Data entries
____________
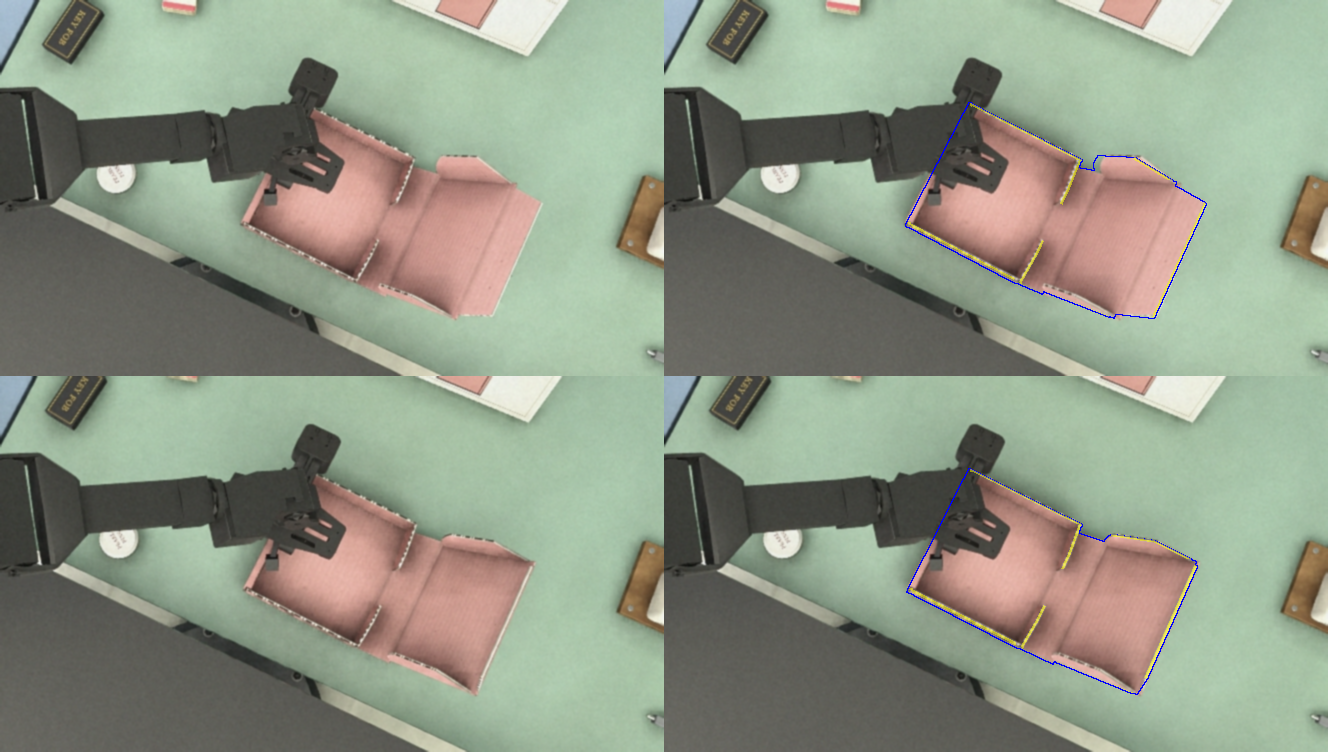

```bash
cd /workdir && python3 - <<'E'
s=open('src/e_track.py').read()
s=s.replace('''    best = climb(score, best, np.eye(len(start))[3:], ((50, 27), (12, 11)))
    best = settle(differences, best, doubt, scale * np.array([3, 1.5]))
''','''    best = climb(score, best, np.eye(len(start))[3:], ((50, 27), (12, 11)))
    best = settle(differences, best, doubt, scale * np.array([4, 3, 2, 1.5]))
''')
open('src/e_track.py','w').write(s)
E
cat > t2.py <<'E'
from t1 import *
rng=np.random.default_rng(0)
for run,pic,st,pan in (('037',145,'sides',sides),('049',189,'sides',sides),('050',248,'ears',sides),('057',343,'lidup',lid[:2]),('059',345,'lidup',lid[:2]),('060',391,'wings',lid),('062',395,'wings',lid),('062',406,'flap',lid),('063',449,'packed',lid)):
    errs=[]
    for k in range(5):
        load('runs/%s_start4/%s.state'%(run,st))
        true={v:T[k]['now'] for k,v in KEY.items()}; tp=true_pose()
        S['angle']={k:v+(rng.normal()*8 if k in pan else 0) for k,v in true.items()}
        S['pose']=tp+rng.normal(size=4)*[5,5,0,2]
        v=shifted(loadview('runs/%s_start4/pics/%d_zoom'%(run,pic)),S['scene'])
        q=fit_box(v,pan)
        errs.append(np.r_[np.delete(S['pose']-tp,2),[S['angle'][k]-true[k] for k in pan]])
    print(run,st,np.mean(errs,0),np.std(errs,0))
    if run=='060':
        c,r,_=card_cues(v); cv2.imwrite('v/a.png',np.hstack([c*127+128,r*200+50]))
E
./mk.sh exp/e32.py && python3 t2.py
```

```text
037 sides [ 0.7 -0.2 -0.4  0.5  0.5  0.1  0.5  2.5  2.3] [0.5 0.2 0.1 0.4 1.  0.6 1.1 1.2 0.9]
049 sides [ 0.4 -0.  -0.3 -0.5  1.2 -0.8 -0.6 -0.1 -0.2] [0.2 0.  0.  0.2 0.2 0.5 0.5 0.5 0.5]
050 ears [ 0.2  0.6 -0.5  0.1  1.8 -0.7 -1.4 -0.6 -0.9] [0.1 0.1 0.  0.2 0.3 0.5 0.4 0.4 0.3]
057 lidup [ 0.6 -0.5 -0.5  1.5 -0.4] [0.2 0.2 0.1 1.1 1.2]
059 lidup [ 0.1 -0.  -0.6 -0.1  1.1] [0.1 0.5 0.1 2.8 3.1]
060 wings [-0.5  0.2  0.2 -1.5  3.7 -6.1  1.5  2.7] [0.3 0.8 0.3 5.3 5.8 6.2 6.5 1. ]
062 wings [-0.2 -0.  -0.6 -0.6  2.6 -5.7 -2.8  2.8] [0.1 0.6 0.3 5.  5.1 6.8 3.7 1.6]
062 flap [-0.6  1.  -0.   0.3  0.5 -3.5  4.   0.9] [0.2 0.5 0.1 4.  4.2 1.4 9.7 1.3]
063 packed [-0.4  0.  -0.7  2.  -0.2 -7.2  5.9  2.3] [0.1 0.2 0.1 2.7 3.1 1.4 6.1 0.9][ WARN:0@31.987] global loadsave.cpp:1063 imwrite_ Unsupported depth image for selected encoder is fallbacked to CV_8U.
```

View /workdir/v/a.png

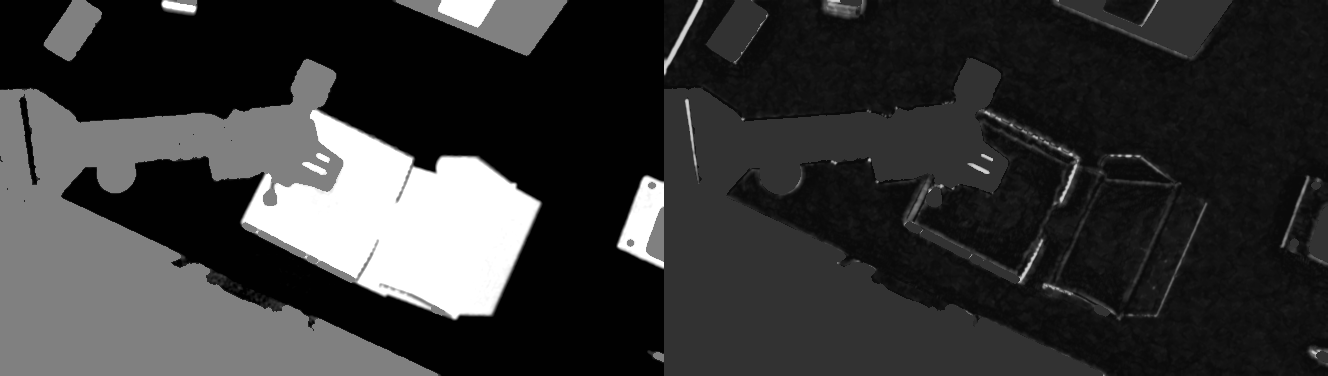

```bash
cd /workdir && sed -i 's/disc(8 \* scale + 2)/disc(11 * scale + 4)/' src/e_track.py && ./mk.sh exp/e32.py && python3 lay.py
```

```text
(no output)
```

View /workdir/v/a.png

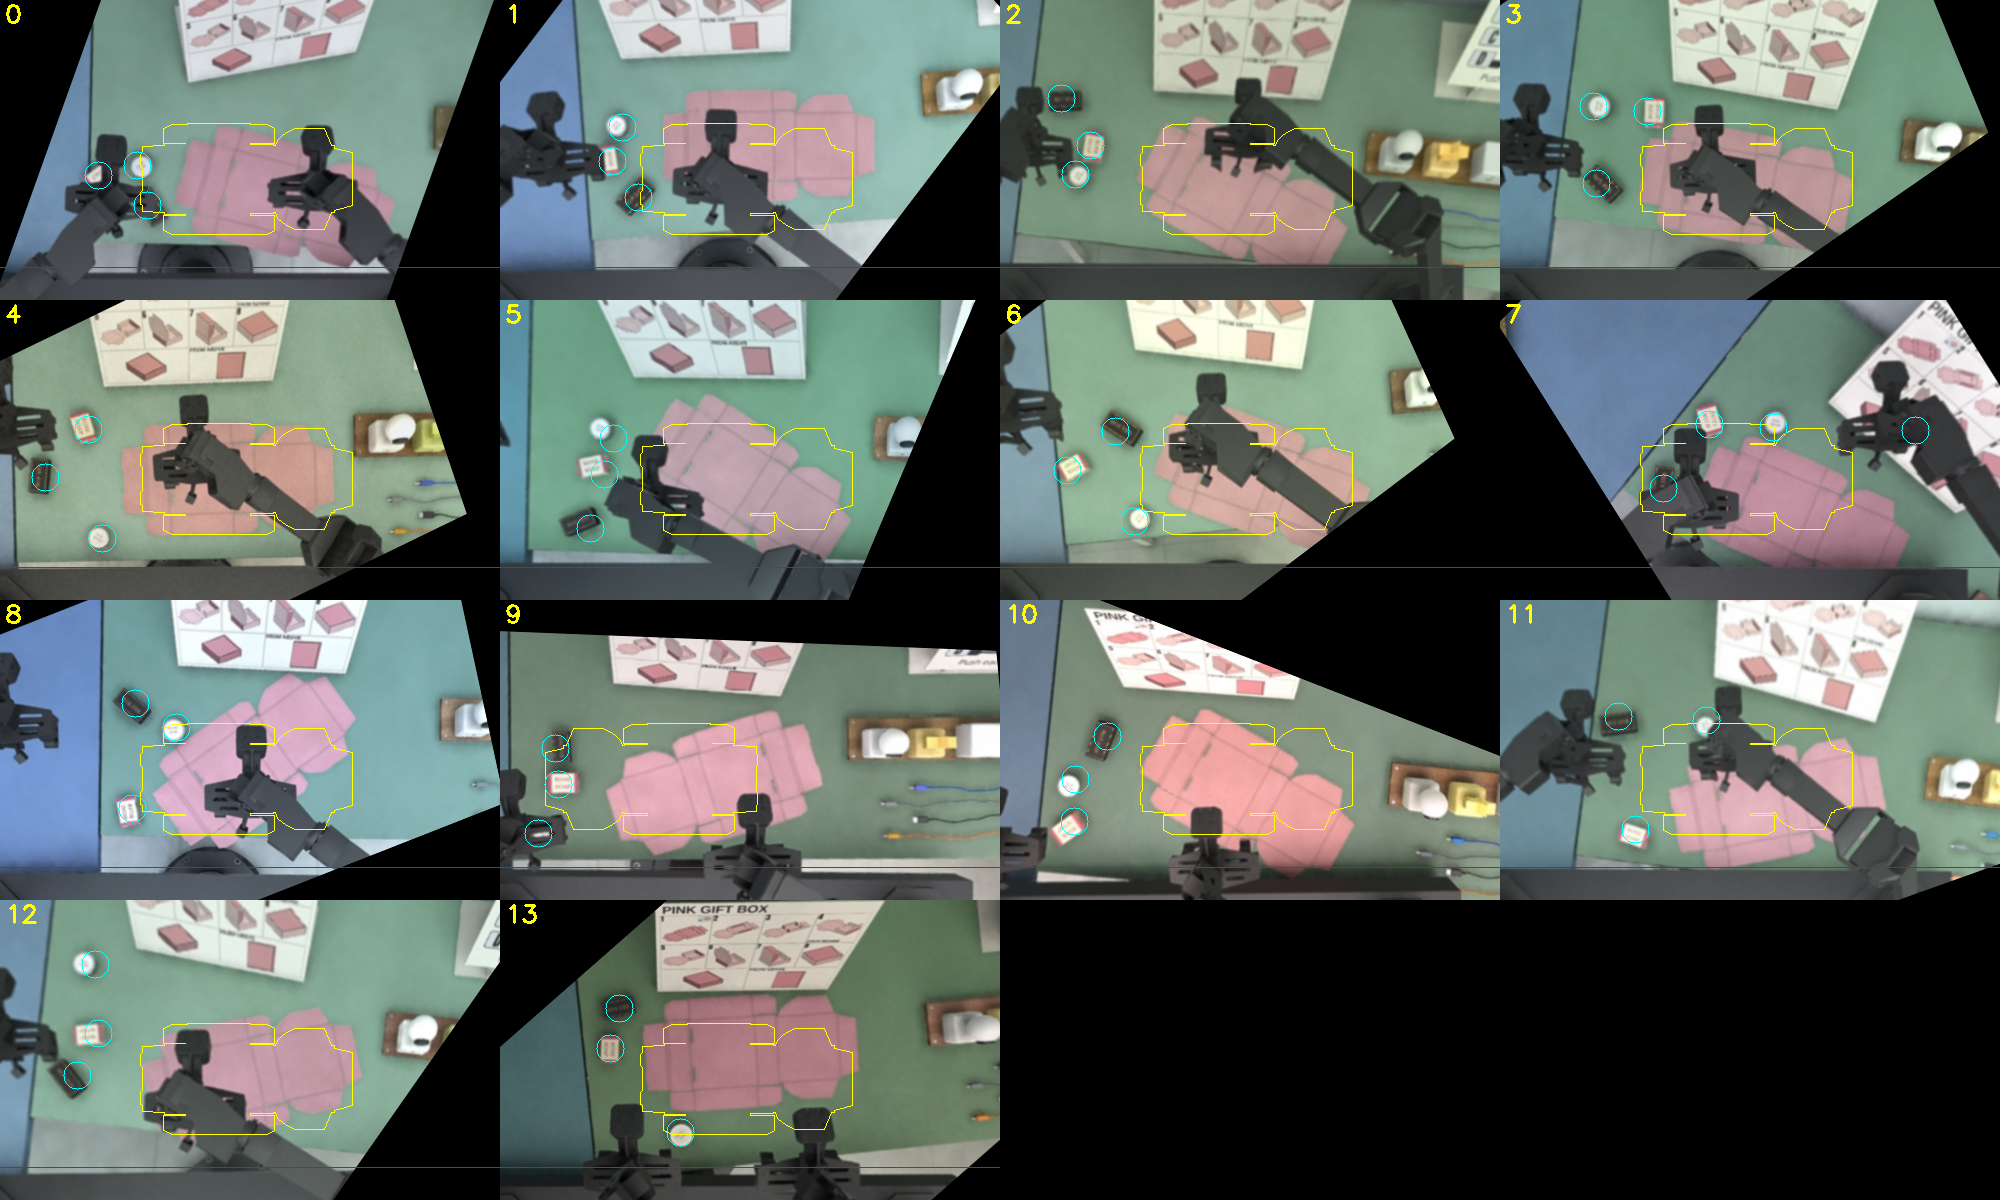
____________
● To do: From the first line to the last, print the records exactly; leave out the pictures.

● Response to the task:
```bash
cd /workdir && python3 - <<'E'
s=open('src/e_track.py').read()
s=s.replace('''    best = climb(score, best, np.eye(len(start))[3:], ((50, 27), (12, 11)))
    best = settle(differences, best, doubt, scale * np.array([3, 1.5]))
''','''    best = climb(score, best, np.eye(len(start))[3:], ((50, 27), (12, 11)))
    best = settle(differences, best, doubt, scale * np.array([4, 3, 2, 1.5]))
''')
open('src/e_track.py','w').write(s)
E
cat > t2.py <<'E'
from t1 import *
rng=np.random.default_rng(0)
for run,pic,st,pan in (('037',145,'sides',sides),('049',189,'sides',sides),('050',248,'ears',sides),('057',343,'lidup',lid[:2]),('059',345,'lidup',lid[:2]),('060',391,'wings',lid),('062',395,'wings',lid),('062',406,'flap',lid),('063',449,'packed',lid)):
    errs=[]
    for k in range(5):
        load('runs/%s_start4/%s.state'%(run,st))
        true={v:T[k]['now'] for k,v in KEY.items()}; tp=true_pose()
        S['angle']={k:v+(rng.normal()*8 if k in pan else 0) for k,v in true.items()}
        S['pose']=tp+rng.normal(size=4)*[5,5,0,2]
        v=shifted(loadview('runs/%s_start4/pics/%d_zoom'%(run,pic)),S['scene'])
        q=fit_box(v,pan)
        errs.append(np.r_[np.delete(S['pose']-tp,2),[S['angle'][k]-true[k] for k in pan]])
    print(run,st,np.mean(errs,0),np.std(errs,0))
    if run=='060':
        c,r,_=card_cues(v); cv2.imwrite('v/a.png',np.hstack([c*127+128,r*200+50]))
E
./mk.sh exp/e32.py && python3 t2.py
```

```text
037 sides [ 0.7 -0.2 -0.4  0.5  0.5  0.1  0.5  2.5  2.3] [0.5 0.2 0.1 0.4 1.  0.6 1.1 1.2 0.9]
049 sides [ 0.4 -0.  -0.3 -0.5  1.2 -0.8 -0.6 -0.1 -0.2] [0.2 0.  0.  0.2 0.2 0.5 0.5 0.5 0.5]
050 ears [ 0.2  0.6 -0.5  0.1  1.8 -0.7 -1.4 -0.6 -0.9] [0.1 0.1 0.  0.2 0.3 0.5 0.4 0.4 0.3]
057 lidup [ 0.6 -0.5 -0.5  1.5 -0.4] [0.2 0.2 0.1 1.1 1.2]
059 lidup [ 0.1 -0.  -0.6 -0.1  1.1] [0.1 0.5 0.1 2.8 3.1]
060 wings [-0.5  0.2  0.2 -1.5  3.7 -6.1  1.5  2.7] [0.3 0.8 0.3 5.3 5.8 6.2 6.5 1. ]
062 wings [-0.2 -0.  -0.6 -0.6  2.6 -5.7 -2.8  2.8] [0.1 0.6 0.3 5.  5.1 6.8 3.7 1.6]
062 flap [-0.6  1.  -0.   0.3  0.5 -3.5  4.   0.9] [0.2 0.5 0.1 4.  4.2 1.4 9.7 1.3]
063 packed [-0.4  0.  -0.7  2.  -0.2 -7.2  5.9  2.3] [0.1 0.2 0.1 2.7 3.1 1.4 6.1 0.9][ WARN:0@31.987] global loadsave.cpp:1063 imwrite_ Unsupported depth image for selected encoder is fallbacked to CV_8U.
```

View /workdir/v/a.png


```bash
cd /workdir && sed -i 's/disc(8 \* scale + 2)/disc(11 * scale + 4)/' src/e_track.py && ./mk.sh exp/e32.py && python3 lay.py
```

```text
(no output)
```

View /workdir/v/a.png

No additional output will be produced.